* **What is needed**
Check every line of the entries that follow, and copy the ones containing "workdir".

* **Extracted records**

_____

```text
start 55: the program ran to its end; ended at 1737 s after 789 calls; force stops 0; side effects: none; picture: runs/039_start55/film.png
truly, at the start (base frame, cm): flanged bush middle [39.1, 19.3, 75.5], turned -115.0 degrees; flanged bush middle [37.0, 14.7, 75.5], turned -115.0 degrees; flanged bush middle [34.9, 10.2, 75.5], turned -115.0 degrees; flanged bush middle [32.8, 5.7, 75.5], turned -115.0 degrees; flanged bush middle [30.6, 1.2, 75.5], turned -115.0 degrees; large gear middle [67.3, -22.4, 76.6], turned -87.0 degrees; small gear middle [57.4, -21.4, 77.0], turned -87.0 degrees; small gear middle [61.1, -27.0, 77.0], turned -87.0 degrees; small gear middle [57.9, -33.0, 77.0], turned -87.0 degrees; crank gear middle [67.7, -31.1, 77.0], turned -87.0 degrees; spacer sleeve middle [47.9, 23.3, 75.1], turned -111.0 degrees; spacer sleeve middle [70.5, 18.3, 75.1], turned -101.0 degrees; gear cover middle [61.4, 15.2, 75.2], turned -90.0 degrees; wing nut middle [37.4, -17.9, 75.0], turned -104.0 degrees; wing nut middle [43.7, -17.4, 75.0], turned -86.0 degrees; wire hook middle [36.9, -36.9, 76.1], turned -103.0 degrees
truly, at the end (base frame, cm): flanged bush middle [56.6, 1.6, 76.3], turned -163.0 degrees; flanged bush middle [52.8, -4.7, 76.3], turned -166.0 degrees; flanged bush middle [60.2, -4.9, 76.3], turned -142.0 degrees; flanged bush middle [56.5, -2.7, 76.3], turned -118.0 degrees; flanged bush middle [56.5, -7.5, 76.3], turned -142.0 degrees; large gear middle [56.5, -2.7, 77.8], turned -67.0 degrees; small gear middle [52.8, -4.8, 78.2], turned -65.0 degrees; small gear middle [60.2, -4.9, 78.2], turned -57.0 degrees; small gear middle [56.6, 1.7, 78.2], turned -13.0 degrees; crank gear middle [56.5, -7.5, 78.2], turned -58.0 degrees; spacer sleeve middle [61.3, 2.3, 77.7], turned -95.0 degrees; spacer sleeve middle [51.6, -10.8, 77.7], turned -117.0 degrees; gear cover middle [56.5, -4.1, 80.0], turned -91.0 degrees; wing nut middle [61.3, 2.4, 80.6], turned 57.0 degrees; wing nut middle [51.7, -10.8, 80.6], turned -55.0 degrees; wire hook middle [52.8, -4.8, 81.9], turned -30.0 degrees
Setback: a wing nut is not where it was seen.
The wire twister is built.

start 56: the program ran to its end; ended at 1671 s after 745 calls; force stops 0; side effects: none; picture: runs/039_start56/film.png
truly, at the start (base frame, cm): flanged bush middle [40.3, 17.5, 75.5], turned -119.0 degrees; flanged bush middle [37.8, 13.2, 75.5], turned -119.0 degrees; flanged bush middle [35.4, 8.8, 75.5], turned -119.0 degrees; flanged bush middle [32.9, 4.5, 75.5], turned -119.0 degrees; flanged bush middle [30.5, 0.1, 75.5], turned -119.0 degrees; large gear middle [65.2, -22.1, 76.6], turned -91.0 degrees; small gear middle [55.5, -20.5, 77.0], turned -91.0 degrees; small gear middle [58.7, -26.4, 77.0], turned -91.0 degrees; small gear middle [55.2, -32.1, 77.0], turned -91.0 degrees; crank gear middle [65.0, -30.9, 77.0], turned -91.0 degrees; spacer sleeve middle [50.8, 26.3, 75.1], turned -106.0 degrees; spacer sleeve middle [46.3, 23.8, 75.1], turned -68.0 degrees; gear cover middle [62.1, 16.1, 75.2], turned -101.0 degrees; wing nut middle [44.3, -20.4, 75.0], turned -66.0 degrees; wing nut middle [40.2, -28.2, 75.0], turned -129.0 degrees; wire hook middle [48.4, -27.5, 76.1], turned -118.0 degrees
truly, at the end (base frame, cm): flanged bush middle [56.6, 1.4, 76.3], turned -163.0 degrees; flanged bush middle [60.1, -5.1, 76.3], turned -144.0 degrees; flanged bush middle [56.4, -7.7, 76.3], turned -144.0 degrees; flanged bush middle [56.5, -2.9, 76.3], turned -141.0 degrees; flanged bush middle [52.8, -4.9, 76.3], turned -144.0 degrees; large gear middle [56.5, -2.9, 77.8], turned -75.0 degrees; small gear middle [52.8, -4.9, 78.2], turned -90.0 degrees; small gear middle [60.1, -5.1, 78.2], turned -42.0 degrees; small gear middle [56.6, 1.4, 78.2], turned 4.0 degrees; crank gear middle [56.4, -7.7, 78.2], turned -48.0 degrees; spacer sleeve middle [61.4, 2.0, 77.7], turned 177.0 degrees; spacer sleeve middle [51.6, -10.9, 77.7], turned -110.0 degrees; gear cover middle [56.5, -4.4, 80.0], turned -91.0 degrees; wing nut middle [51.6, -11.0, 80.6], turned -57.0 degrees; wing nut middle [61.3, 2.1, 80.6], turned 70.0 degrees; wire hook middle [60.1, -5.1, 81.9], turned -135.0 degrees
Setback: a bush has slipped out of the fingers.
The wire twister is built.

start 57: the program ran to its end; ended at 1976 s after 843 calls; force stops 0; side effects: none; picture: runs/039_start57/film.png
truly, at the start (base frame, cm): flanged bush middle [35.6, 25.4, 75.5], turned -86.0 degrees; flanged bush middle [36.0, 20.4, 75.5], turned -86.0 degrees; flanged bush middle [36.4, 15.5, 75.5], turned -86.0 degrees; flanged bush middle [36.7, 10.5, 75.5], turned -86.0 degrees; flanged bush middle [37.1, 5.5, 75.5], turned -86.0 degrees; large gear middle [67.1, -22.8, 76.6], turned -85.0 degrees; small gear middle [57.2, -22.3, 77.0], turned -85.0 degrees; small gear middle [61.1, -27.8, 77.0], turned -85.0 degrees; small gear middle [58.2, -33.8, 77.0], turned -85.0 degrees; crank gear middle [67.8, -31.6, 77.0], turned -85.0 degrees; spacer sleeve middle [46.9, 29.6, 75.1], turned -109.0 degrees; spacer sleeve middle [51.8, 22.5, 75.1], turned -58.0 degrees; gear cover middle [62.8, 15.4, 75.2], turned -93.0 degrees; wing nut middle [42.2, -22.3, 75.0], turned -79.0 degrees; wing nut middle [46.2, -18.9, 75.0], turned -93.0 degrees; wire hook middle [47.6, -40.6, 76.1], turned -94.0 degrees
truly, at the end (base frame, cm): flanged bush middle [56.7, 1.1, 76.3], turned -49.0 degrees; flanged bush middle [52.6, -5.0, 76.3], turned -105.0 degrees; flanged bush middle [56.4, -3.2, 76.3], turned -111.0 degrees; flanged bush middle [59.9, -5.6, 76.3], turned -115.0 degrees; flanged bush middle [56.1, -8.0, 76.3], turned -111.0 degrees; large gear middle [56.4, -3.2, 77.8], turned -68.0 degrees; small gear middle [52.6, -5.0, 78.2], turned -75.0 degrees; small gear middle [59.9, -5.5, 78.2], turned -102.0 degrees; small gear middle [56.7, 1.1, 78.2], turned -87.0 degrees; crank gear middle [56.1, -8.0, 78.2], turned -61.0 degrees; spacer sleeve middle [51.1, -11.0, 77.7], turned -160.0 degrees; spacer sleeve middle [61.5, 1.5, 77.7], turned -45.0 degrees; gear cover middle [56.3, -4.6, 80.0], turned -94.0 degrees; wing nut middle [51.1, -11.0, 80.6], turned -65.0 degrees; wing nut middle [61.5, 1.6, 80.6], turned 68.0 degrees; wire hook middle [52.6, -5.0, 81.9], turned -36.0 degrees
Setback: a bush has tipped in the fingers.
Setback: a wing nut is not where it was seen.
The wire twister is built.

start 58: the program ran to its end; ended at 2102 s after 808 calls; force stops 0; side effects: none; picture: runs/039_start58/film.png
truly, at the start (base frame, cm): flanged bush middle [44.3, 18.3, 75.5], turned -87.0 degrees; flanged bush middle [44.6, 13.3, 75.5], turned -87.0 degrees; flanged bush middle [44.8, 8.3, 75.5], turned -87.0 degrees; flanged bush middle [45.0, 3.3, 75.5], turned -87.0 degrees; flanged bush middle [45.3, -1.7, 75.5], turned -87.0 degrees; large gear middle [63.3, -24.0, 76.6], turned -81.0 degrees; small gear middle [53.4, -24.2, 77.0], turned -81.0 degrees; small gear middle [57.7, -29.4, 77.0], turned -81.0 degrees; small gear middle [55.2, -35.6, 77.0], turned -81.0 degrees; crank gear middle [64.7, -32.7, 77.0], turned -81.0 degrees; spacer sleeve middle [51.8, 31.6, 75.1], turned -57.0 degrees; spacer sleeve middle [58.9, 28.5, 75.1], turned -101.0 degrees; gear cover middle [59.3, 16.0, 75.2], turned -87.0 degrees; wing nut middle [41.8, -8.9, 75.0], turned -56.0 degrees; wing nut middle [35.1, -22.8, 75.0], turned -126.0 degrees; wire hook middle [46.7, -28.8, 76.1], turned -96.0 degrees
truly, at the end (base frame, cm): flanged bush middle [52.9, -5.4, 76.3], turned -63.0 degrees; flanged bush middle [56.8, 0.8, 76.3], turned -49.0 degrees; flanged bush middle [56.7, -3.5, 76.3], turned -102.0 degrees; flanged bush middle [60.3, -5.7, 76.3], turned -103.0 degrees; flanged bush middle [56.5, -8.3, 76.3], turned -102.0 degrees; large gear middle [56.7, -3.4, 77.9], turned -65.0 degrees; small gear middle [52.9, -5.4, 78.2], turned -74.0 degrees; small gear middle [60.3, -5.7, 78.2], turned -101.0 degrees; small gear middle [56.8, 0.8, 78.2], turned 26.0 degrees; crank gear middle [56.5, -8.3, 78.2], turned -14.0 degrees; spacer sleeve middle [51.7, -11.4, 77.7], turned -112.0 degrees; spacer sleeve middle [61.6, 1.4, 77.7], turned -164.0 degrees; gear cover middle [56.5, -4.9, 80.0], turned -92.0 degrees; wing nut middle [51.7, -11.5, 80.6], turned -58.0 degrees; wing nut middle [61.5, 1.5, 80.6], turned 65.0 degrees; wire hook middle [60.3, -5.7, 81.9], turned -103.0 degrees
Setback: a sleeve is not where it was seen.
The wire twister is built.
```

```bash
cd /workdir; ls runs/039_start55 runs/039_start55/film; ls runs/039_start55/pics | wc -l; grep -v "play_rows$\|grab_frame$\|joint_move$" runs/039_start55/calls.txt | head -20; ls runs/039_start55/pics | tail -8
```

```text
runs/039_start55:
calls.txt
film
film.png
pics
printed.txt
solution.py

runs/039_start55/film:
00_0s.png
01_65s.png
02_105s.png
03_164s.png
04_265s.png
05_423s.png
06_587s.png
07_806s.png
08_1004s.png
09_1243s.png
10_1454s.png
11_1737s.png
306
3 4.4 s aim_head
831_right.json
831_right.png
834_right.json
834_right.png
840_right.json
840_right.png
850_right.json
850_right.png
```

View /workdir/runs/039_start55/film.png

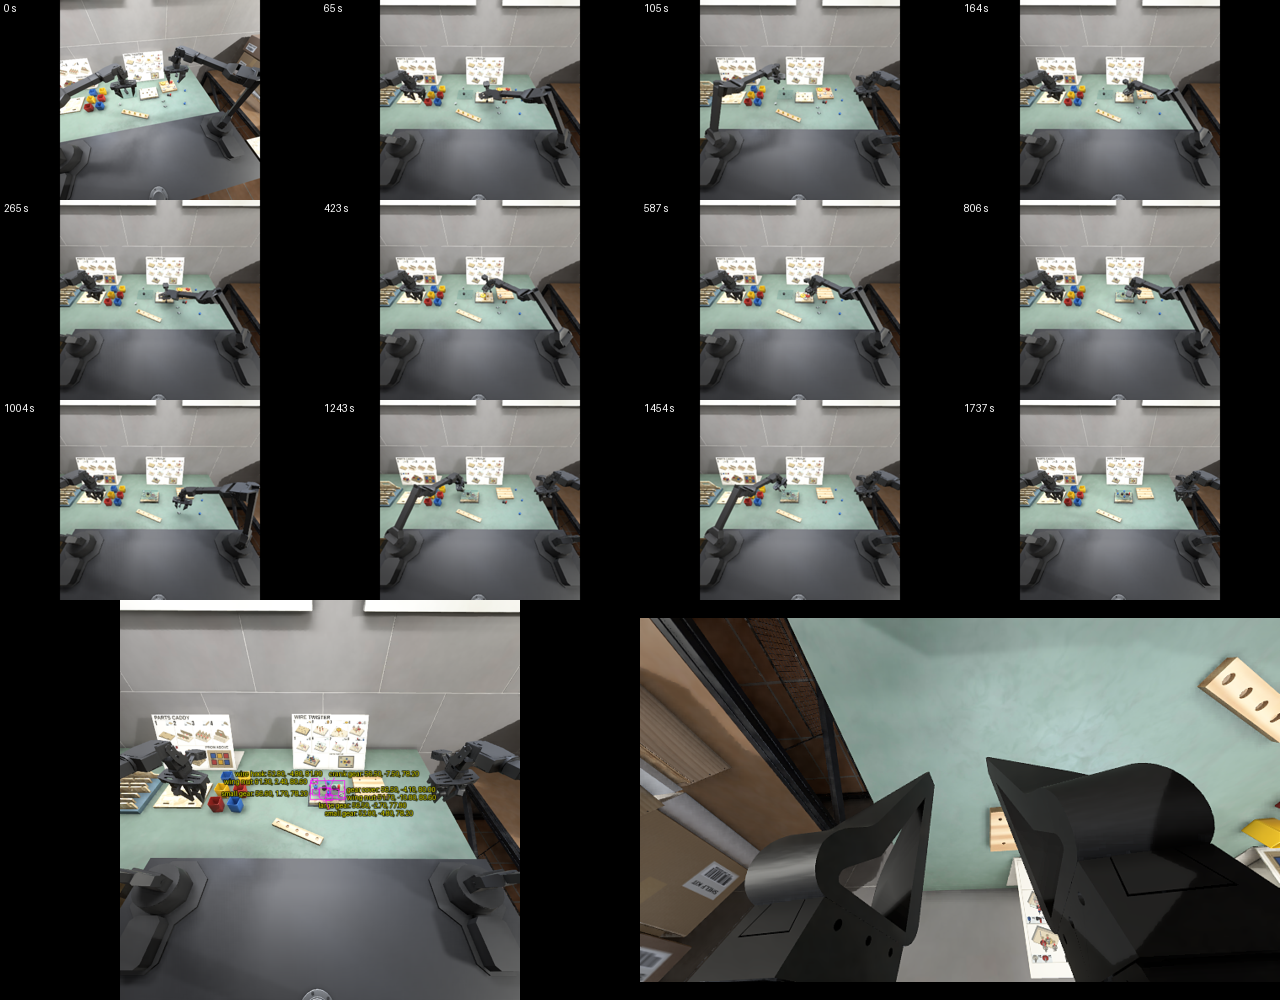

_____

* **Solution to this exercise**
cd /workdir; ls runs/039_start55 runs/039_start55/film; ls runs/039_start55/pics | wc -l; grep -v "play_rows$\|grab_frame$\|joint_move$" runs/039_start55/calls.txt | head -20; ls runs/039_start55/pics | tail -8
View /workdir/runs/039_start55/film.png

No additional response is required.